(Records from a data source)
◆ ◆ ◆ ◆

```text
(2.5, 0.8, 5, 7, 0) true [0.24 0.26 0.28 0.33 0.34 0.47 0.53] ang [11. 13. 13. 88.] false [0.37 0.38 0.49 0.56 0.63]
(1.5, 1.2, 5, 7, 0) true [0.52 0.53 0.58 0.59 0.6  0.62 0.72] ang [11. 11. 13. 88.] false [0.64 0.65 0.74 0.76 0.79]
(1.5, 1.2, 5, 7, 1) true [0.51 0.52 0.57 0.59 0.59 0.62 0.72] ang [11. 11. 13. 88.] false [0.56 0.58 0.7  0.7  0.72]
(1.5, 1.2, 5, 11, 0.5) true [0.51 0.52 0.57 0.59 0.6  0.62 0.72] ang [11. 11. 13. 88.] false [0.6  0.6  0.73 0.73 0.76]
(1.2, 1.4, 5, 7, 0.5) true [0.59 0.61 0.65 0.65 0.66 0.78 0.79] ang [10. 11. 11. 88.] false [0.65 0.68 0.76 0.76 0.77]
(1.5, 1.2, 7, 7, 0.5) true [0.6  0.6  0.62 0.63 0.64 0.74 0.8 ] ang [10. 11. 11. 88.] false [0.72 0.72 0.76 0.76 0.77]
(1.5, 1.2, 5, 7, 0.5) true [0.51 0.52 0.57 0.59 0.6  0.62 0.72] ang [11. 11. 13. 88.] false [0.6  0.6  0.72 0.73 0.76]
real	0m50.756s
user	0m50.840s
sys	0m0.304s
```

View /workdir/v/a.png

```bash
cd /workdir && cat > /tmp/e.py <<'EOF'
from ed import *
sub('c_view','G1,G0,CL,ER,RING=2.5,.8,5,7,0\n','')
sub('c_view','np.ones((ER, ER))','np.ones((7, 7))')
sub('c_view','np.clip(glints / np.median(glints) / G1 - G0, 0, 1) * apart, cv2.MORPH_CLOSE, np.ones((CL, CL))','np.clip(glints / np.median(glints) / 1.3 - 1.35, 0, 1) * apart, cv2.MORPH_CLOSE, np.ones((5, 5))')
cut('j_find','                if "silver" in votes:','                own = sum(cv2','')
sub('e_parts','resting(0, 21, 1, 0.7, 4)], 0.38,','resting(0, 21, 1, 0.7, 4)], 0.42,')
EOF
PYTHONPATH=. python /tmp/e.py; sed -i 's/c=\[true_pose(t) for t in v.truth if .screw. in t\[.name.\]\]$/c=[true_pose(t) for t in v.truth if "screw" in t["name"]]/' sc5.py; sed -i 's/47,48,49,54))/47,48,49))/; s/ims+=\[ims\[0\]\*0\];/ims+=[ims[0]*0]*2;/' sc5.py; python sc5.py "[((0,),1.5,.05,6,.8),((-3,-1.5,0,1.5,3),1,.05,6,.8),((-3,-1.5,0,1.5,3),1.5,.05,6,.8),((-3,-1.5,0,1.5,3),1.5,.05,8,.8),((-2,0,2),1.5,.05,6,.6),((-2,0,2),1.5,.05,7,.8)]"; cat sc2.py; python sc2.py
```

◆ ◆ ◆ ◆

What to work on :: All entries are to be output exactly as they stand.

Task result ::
```text
(2.5, 0.8, 5, 7, 0) true [0.24 0.26 0.28 0.33 0.34 0.47 0.53] ang [11. 13. 13. 88.] false [0.37 0.38 0.49 0.56 0.63]
(1.5, 1.2, 5, 7, 0) true [0.52 0.53 0.58 0.59 0.6  0.62 0.72] ang [11. 11. 13. 88.] false [0.64 0.65 0.74 0.76 0.79]
(1.5, 1.2, 5, 7, 1) true [0.51 0.52 0.57 0.59 0.59 0.62 0.72] ang [11. 11. 13. 88.] false [0.56 0.58 0.7  0.7  0.72]
(1.5, 1.2, 5, 11, 0.5) true [0.51 0.52 0.57 0.59 0.6  0.62 0.72] ang [11. 11. 13. 88.] false [0.6  0.6  0.73 0.73 0.76]
(1.2, 1.4, 5, 7, 0.5) true [0.59 0.61 0.65 0.65 0.66 0.78 0.79] ang [10. 11. 11. 88.] false [0.65 0.68 0.76 0.76 0.77]
(1.5, 1.2, 7, 7, 0.5) true [0.6  0.6  0.62 0.63 0.64 0.74 0.8 ] ang [10. 11. 11. 88.] false [0.72 0.72 0.76 0.76 0.77]
(1.5, 1.2, 5, 7, 0.5) true [0.51 0.52 0.57 0.59 0.6  0.62 0.72] ang [11. 11. 13. 88.] false [0.6  0.6  0.72 0.73 0.76]
real	0m50.756s
user	0m50.840s
sys	0m0.304s
```

View /workdir/v/a.png

```bash
cd /workdir && cat > /tmp/e.py <<'EOF'
from ed import *
sub('c_view','G1,G0,CL,ER,RING=2.5,.8,5,7,0\n','')
sub('c_view','np.ones((ER, ER))','np.ones((7, 7))')
sub('c_view','np.clip(glints / np.median(glints) / G1 - G0, 0, 1) * apart, cv2.MORPH_CLOSE, np.ones((CL, CL))','np.clip(glints / np.median(glints) / 1.3 - 1.35, 0, 1) * apart, cv2.MORPH_CLOSE, np.ones((5, 5))')
cut('j_find','                if "silver" in votes:','                own = sum(cv2','')
sub('e_parts','resting(0, 21, 1, 0.7, 4)], 0.38,','resting(0, 21, 1, 0.7, 4)], 0.42,')
EOF
PYTHONPATH=. python /tmp/e.py; sed -i 's/c=\[true_pose(t) for t in v.truth if .screw. in t\[.name.\]\]$/c=[true_pose(t) for t in v.truth if "screw" in t["name"]]/' sc5.py; sed -i 's/47,48,49,54))/47,48,49))/; s/ims+=\[ims\[0\]\*0\];/ims+=[ims[0]*0]*2;/' sc5.py; python sc5.py "[((0,),1.5,.05,6,.8),((-3,-1.5,0,1.5,3),1,.05,6,.8),((-3,-1.5,0,1.5,3),1.5,.05,6,.8),((-3,-1.5,0,1.5,3),1.5,.05,8,.8),((-2,0,2),1.5,.05,6,.6),((-2,0,2),1.5,.05,7,.8)]"; cat sc2.py; python sc2.py
```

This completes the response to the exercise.